Morde la mela più degli altri, è la spalla ideale di Chinaglia, ma fra i due non c'è simpatia.
Le reti di Garlaschelli sono preziose, ma ancor di più lo è la sua capacità di creare gli spazi
al centravanti, un po' come accadeva a Bobo Gori con Gigi Riva.
Luciano Re Cecconi, interno destro.
Nessuno ha mai corso quanto lui.
Inesauribile.
Biondo, quasi albino, fisico robusto senza essere massiccio, tecnica buona, anche se non sopraffina.
Ha senso geometrico, ed è sempre al centro del gioco, un motore diesel con i guizzi di una F1.
Amico fraterno di Gigi Martini. la sua morte, assurda e violenta, avvenuta a pochi mesi da quella di Maestrelli,
resta una delle tragedie più paradossali della cronaca di quegli anni, un autentico episodio di
ordinaria follia metropolitana.
Giorgio Chinaglia, centravanti.
La potenza, la rabbia, la classe, l'istinto, la determinazione , tutto è superlativo in questo
ragazzone, scoordinato e prepotente che arriva, prodotto di una emigrazione di ritorno dalle Apuane via Galles.
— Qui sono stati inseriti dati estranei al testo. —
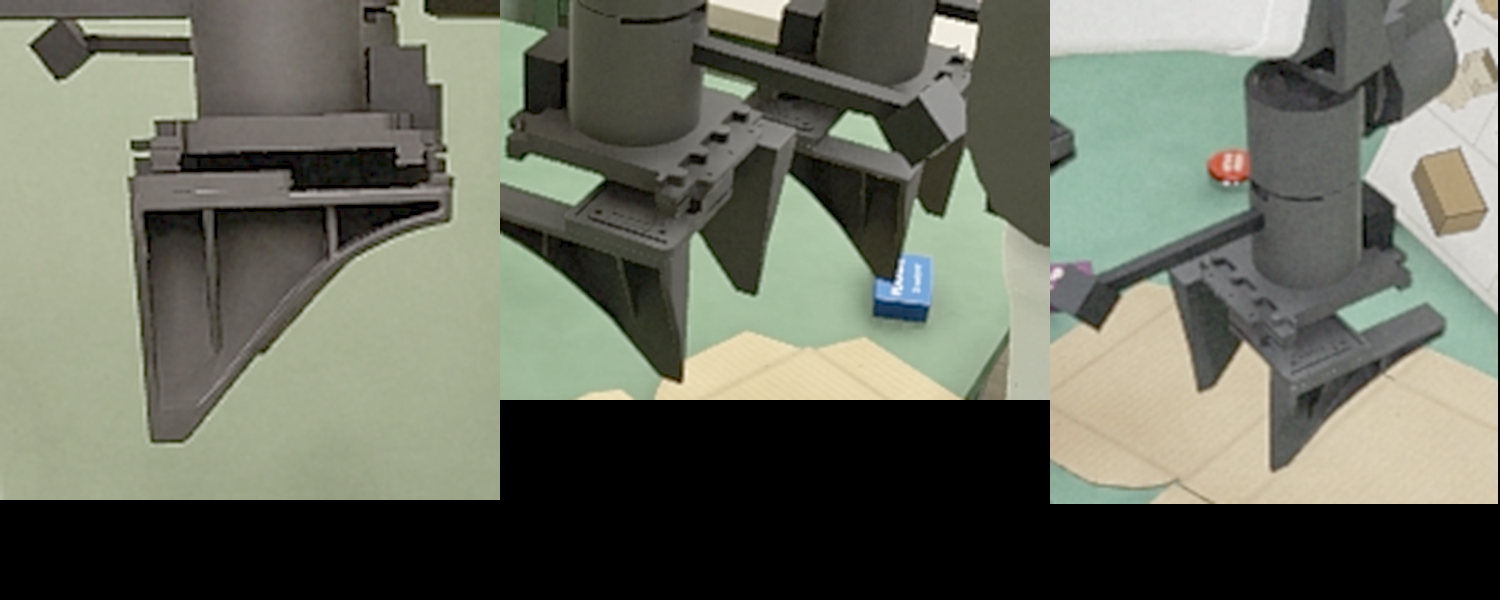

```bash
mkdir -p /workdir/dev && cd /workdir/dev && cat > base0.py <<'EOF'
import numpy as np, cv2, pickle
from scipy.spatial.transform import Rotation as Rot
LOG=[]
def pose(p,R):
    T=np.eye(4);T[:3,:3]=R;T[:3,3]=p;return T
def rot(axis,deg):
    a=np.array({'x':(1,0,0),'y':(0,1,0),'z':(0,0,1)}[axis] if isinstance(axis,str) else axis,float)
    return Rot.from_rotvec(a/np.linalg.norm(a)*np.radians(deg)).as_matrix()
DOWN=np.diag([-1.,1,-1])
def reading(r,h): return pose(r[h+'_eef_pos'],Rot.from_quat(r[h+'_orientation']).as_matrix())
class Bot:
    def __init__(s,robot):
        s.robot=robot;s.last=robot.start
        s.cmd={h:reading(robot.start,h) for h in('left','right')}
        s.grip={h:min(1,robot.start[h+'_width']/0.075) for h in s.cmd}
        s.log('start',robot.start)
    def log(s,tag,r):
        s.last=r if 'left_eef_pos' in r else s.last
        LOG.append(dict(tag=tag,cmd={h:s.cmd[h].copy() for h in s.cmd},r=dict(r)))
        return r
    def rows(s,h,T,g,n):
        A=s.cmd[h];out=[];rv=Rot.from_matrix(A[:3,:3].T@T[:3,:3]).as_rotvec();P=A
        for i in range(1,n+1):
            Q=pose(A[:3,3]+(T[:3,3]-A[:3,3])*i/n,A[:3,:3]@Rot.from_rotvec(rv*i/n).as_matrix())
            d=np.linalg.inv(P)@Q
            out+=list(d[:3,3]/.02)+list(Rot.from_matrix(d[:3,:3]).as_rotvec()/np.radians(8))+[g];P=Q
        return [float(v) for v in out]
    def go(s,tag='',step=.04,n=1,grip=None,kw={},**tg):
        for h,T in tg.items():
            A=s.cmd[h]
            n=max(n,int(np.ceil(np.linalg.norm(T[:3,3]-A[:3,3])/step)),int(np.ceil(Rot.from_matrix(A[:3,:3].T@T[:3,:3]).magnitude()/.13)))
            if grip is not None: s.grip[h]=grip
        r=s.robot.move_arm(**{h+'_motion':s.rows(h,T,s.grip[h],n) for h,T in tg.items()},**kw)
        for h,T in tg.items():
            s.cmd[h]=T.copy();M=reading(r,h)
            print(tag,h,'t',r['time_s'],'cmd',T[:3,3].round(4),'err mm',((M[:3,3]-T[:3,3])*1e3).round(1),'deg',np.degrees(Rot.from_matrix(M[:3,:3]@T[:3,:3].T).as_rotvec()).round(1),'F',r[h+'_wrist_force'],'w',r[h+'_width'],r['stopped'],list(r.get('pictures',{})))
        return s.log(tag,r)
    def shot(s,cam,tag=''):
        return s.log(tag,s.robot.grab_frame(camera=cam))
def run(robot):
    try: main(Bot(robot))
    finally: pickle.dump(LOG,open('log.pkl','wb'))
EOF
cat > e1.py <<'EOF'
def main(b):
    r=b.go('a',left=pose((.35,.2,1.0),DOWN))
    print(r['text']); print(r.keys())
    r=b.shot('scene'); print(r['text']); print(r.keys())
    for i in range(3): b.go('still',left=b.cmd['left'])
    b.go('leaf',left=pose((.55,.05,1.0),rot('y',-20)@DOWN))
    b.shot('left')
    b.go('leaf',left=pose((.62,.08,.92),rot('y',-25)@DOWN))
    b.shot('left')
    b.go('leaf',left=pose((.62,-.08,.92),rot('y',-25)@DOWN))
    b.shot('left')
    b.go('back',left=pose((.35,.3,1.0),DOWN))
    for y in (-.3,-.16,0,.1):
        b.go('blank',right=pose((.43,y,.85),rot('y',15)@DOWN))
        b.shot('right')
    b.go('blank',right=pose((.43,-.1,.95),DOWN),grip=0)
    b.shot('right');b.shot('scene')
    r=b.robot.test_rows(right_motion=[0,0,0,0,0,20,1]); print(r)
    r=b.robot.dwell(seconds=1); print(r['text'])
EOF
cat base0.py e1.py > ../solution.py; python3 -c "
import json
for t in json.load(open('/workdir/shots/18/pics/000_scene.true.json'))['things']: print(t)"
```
A Swansea gioca anche a rugby, ed il suo calcio assomiglia a questo sport.
Le sue fughe a testa bassa sembrano preparare azioni "alla mano", contro le difese le sue sono
percussioni più che "uno-due".
Il ragazzone sembra voler sfogare contro i difensori avversari la sua rabbia, il ciclone di sentimenti
che gli urla dentro.
Maestrelli lo doma, lo ammansisce, lo responsabilizza.
I suoi eccessi sono poco sopportati, ma lo scudetto della Lazio è figlio, oltre che dei suoi gol, anche
delle sue memorabili sfuriate.
Unico nel suo ruolo, l'ultimo di una razza in via d'estinzione.
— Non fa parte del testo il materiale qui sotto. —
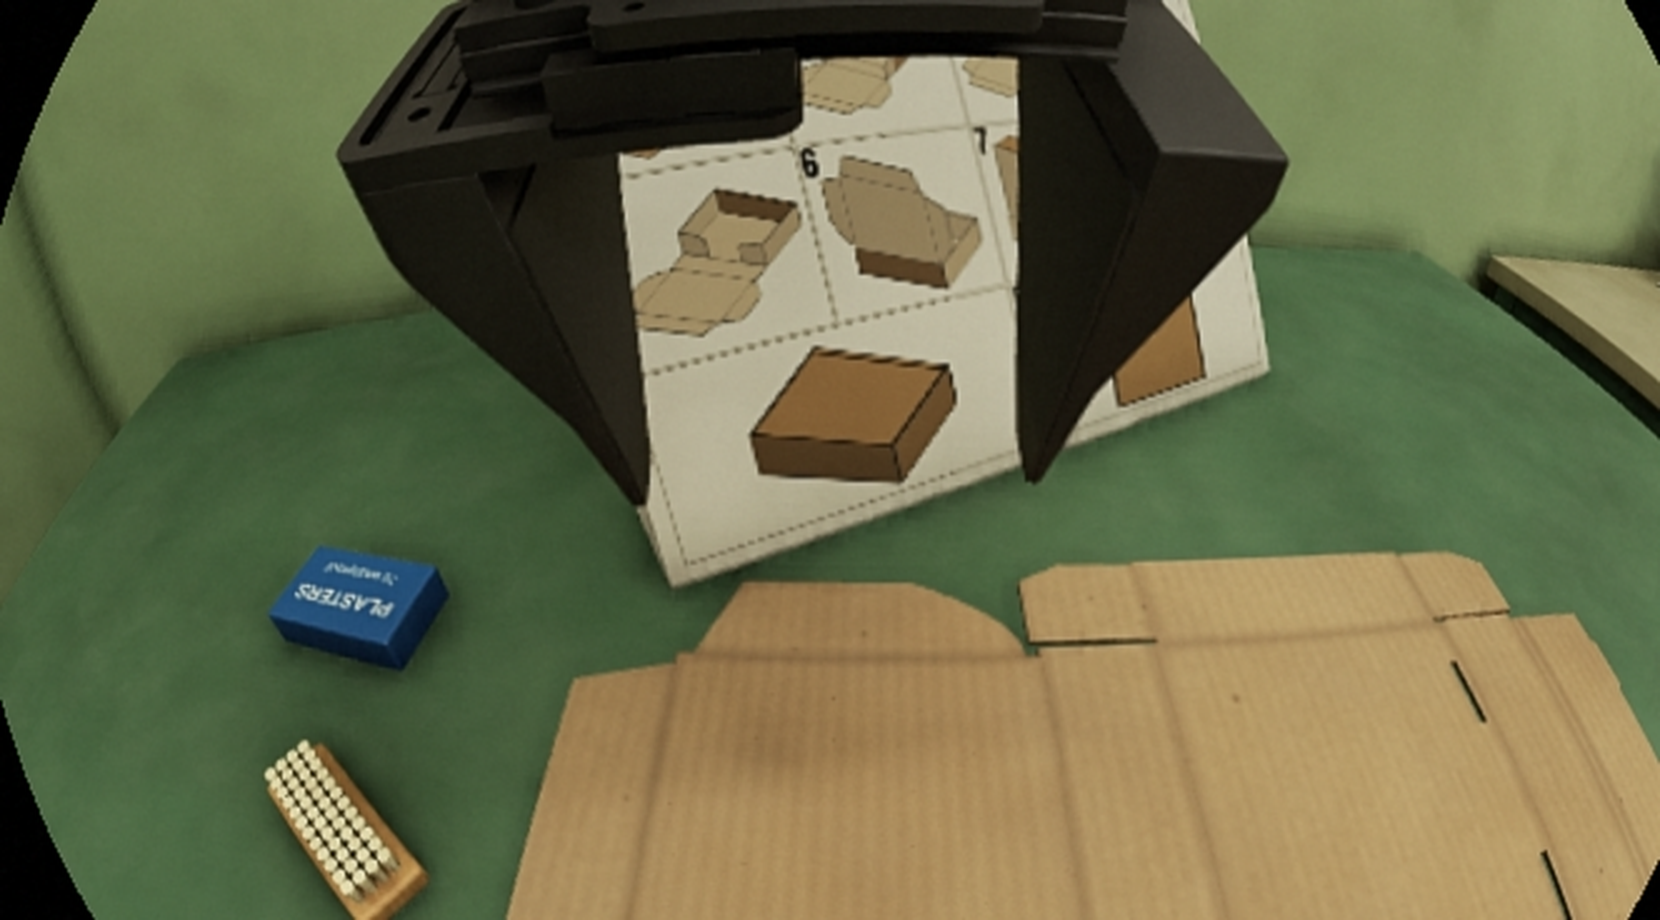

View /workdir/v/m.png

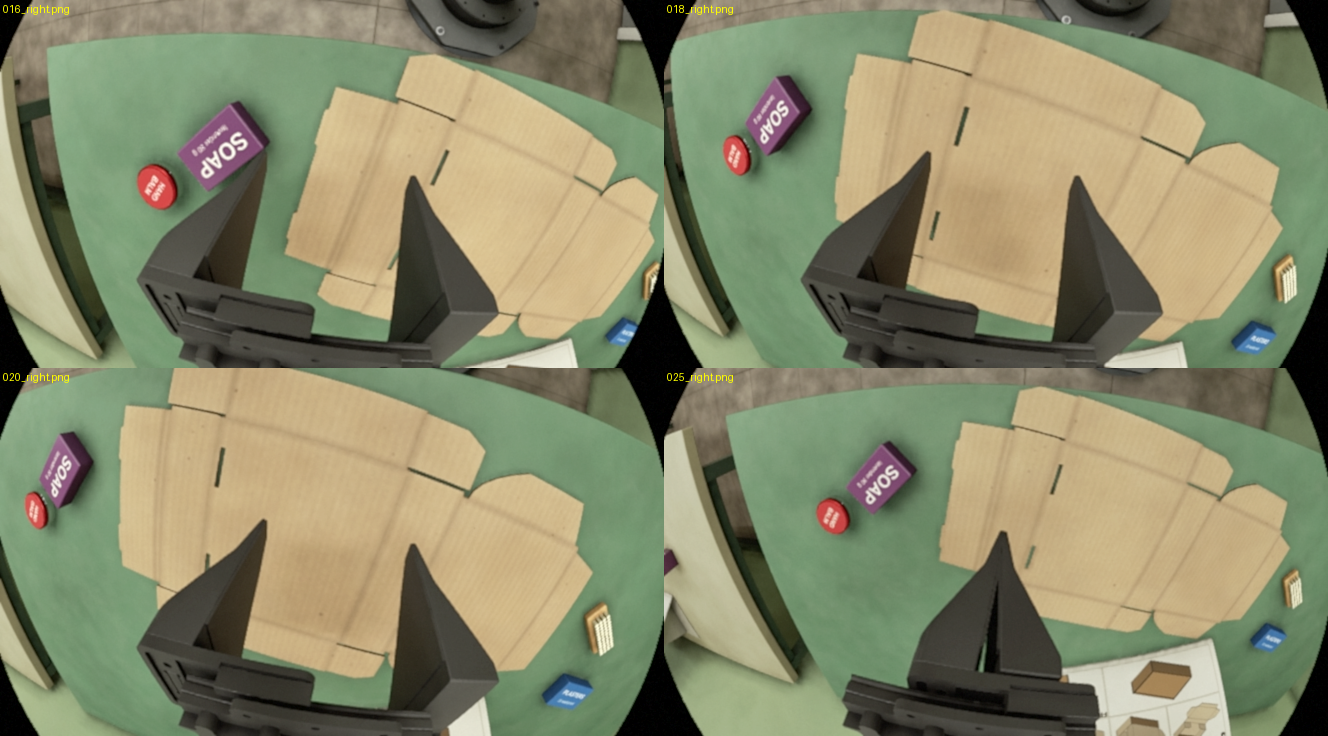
Arriva alla Lazio che molti lo considerano, a trent'anni, già finito.
E' il suo destino, la "pelata" lo fa sembrare molto più anziano, già negli anni della Sampdoria, alla Lazio
arriva dall'Inter, dopo una finale di Coppa Campioni persa e una stagione disputata solo in Europa
per la squalifica di Corso.
Prende in mano la squadra, i suoi ritmi sono sempre ottimali, è un allenatore in campo.
Un metronomo
Dopo tre anni splendidi viene sbolognato al Cesena che con la sua sapiente regìa arriva in Coppa UEFA.
Sarà capace, quando ormai anziano lo è davvero, di portare in Serie A la Pistoiese.
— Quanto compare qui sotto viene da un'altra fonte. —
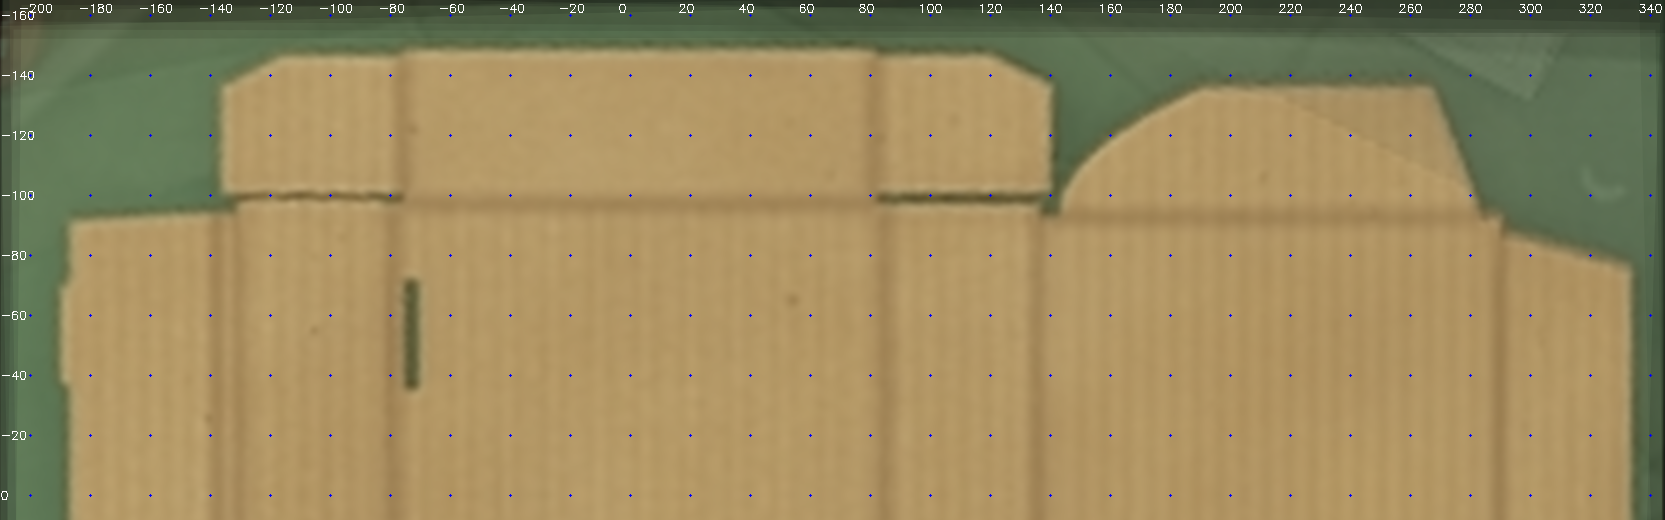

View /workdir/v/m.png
Vincenzo D'Amico, fantasista.
Piedi magici.
Forse il miglior prodotto del vivaio di quegli anni, assieme ad Antognoni.
Talento puro, genio e sregolatezza.
Ha diciannove anni quando vince lo scudetto, "90° minuto" nel servizio di celebrazione dello scudetto
biancazzurro gli pronostica un futuro in Nazionale.
Un futuro che, clamorosamente, non ci sarà.
Pochi, anzi nessuno, ha sperperato un simile talento.
E' un altro mistero di quella squadra: Vincenzino D'Amico, di quella "banda" è l'emblema.
Incapace di amministrarsi come atleta è stato uno dei pochi calciatori italiani a vincere,
realmente da solo, una partita.
Una classe immensa, ma impossibile.
Prefazione
"Uno scudetto senza amici"
Quando una squadra vince qualcosa, subito si parla di "gruppo", si straparla di
"amicizia", si dà immancabilmente merito della conquista alla "serenità
dell'ambiente".
Il calcio, spesso, ci racconta storie diverse, storie di allenatori "attaccati" agli armadietti,
di calciatori che a malapena si rivolgono la parola o si passano la palla.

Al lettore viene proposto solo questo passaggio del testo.